I notice regularly how bad the flicker is with some LEDs. This evening I noticed while out eating food, how much of a stroboscopic effect I got when moving my cutlery. It was quite disconcerting, although the colour of the LEDs was actually quite nice (generic LED filament bulbs).

I have some worse bulbs: KVA-MR16-GU10-45001 (KVA Lighting 4500K 5W dimmable 24 degree beam “HIGH CRI 85+”).
These completely blank out at 100 Hz. So the Flicker Percent (Modulation depth) is 100%. Oops.

The best GU10 I’ve found so far ar Philips ExpertColor 4000K 5.5W 25 degree GU10.
I’ve tried a few of these, and while I can see small changes in spectrum, they’re much more stable than halogen GU10s!

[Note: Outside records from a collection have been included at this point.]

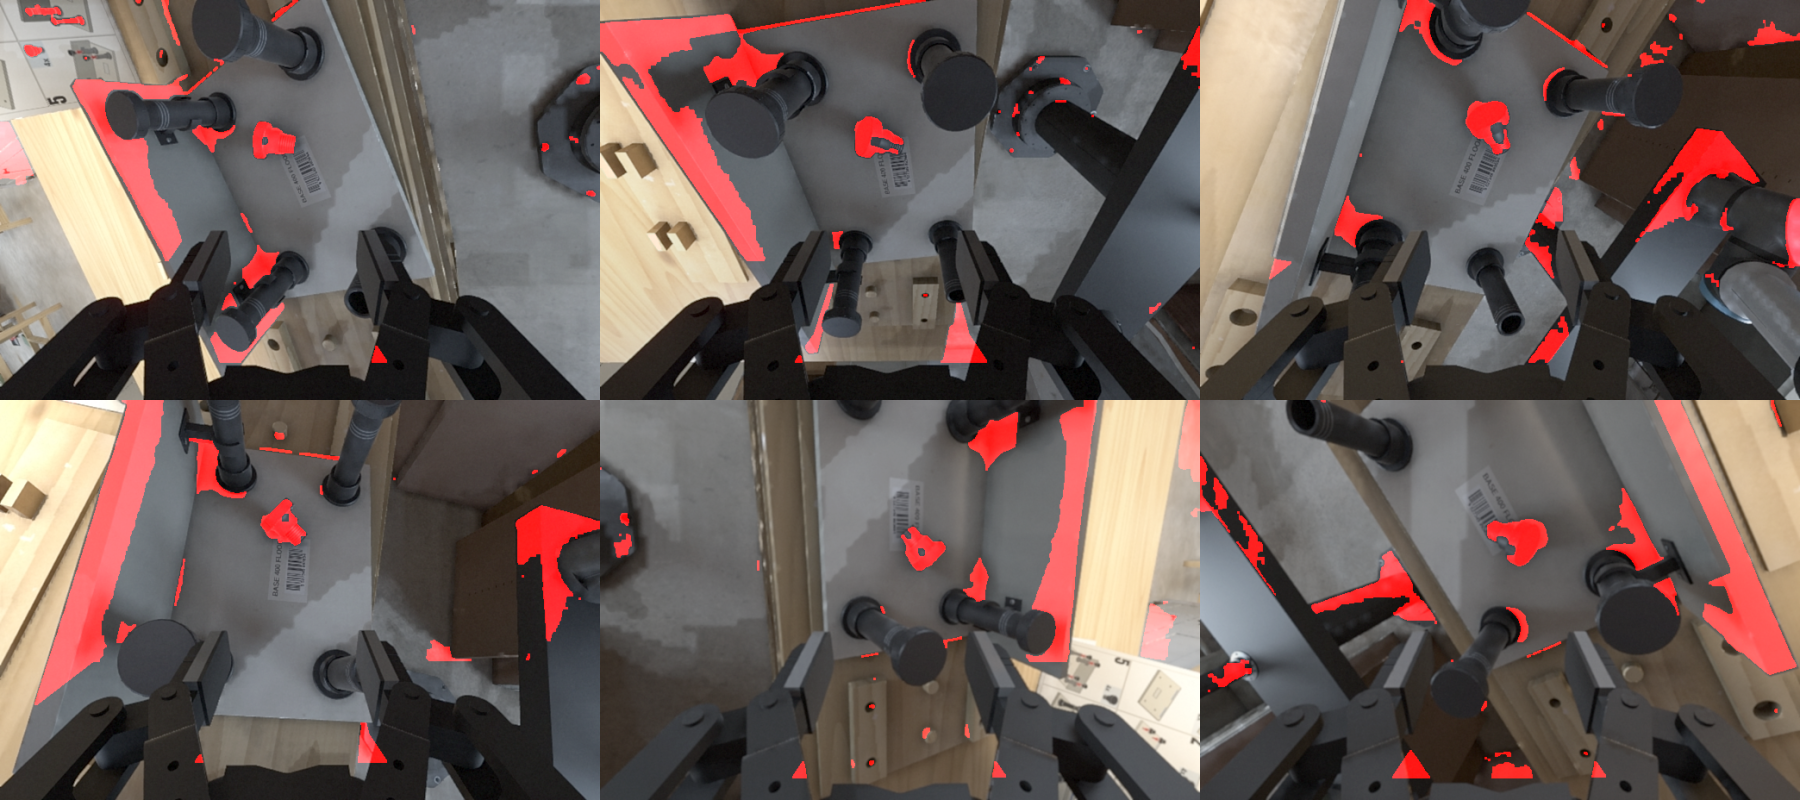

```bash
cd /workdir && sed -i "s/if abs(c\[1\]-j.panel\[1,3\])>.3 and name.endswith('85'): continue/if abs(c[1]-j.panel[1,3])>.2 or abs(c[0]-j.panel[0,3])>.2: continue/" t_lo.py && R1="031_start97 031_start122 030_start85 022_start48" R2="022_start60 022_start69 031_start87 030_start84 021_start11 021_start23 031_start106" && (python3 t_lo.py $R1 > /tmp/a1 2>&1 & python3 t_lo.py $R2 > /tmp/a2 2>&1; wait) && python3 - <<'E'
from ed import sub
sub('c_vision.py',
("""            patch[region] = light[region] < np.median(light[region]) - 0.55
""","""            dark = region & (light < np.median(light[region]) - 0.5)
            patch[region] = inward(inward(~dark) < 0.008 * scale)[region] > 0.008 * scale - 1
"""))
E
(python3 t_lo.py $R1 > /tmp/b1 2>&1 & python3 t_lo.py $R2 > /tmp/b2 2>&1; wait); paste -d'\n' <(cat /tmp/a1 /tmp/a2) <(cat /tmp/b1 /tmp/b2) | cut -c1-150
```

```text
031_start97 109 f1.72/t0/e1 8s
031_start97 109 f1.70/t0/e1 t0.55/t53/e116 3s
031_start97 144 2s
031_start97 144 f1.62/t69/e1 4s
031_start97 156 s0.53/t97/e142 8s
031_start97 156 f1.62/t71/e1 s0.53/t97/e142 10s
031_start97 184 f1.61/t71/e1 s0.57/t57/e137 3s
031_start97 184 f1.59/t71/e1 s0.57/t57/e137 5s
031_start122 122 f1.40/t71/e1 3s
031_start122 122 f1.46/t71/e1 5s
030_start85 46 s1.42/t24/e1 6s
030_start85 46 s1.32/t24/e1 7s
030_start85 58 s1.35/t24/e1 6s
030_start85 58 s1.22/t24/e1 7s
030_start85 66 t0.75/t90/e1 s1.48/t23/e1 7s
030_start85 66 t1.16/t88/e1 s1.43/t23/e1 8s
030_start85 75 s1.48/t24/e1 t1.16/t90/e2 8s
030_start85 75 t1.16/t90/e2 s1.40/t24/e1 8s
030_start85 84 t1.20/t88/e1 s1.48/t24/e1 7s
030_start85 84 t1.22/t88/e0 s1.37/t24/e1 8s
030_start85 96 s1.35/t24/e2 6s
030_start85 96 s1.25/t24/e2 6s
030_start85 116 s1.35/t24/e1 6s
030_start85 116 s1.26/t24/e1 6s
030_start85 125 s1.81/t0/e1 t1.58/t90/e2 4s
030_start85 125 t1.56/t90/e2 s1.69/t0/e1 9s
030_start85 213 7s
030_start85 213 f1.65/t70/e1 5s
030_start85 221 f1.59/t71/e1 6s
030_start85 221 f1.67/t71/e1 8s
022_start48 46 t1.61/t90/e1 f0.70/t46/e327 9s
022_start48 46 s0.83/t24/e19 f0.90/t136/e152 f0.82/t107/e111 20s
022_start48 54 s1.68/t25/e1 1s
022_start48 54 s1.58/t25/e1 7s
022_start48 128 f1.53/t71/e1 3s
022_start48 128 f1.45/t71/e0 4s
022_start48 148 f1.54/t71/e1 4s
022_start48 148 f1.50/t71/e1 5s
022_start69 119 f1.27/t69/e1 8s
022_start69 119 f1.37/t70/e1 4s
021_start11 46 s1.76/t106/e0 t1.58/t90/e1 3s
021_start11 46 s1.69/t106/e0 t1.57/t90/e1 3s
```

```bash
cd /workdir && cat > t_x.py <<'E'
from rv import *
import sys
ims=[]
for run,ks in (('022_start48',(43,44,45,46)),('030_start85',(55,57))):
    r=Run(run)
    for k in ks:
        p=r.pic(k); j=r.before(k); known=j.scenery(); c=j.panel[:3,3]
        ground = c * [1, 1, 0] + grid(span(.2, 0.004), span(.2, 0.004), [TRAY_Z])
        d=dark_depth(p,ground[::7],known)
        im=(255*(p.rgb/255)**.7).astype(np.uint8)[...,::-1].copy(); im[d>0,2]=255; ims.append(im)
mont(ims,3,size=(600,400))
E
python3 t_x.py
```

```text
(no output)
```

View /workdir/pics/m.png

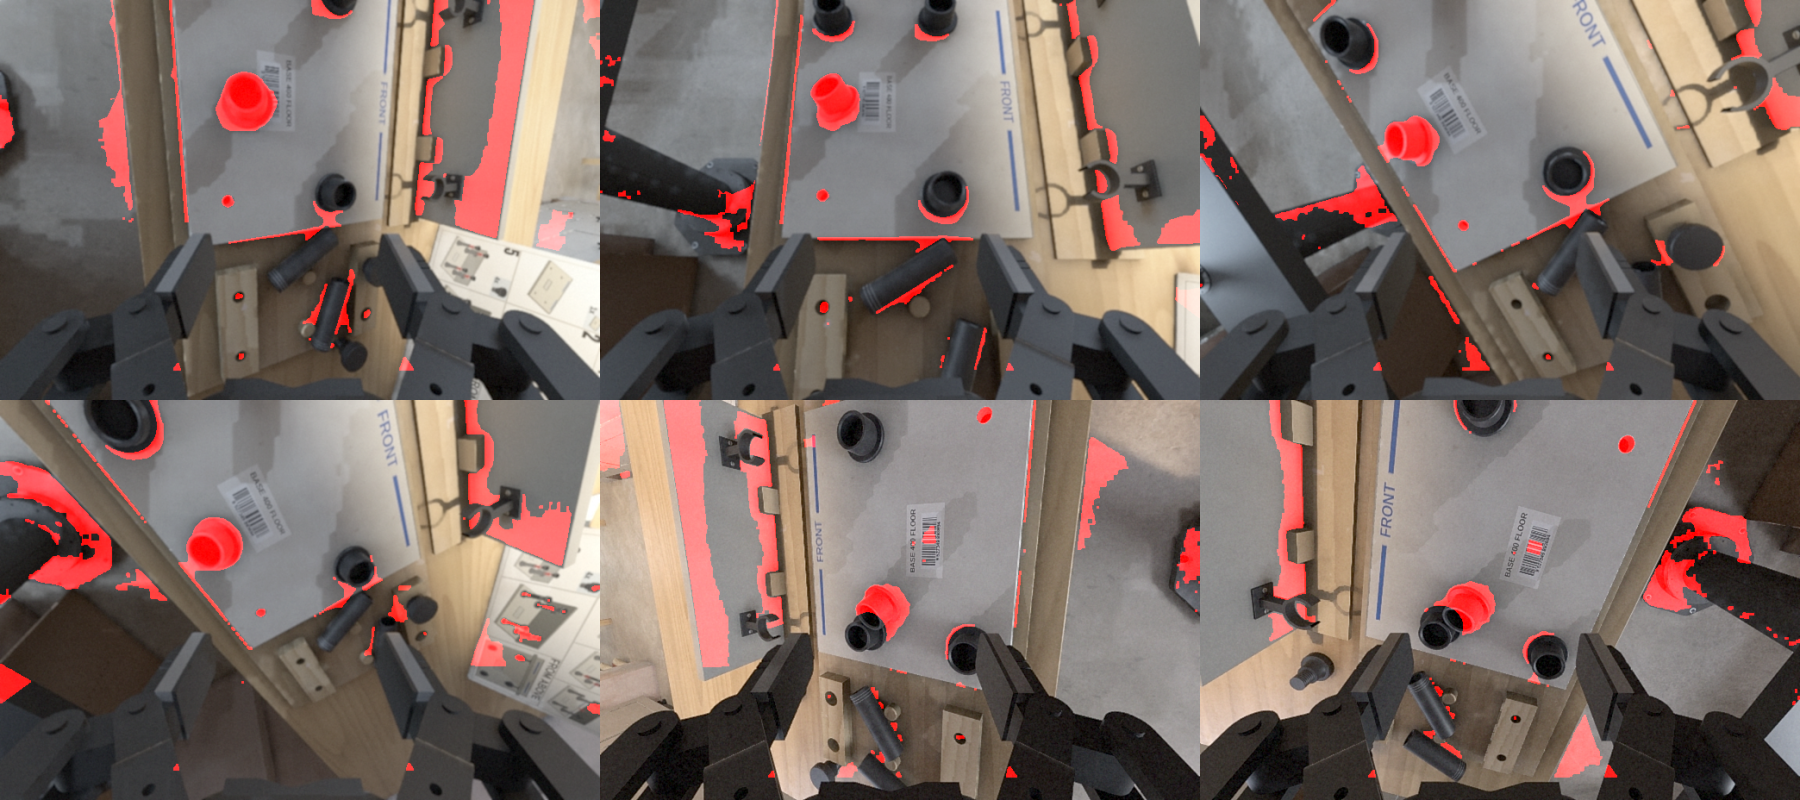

This is all at 240V AC, 50Hz, no dimming.

The really weird thing is that I’ve also tried Philips ExpertColor 4000K & 3000K 5.5W 36 degree GU10.
These do have easily detectable changes in output power & spectrum (worse for 3000K). I’d have expected the electronic design to be identical, certainly for 4000K 36 degree.

What I’m using to measure Flicker Percent is an SLR camera, using the focal plane shutter, and a high shutter speed to turn the camera into a kind of digital storage osciloscope, with a ~3ms timebase, and a bandwidth dependent on the shutter speed (typ ~1/2000s). In a dark room, I point the bulb at a piece of paper from a few inches, and point the camera, with a defocussed macro lens with a deep lens hood at the same piece of paper. I then shoot a burst of 20-30 shots, and examine the RAW images in RawDigger, which computes histograms and averages from the RAW camera images.

I’ll post again when I have some more data, and looked at the data more. I was surprised how much flicker I was seeing from a halogen GU10.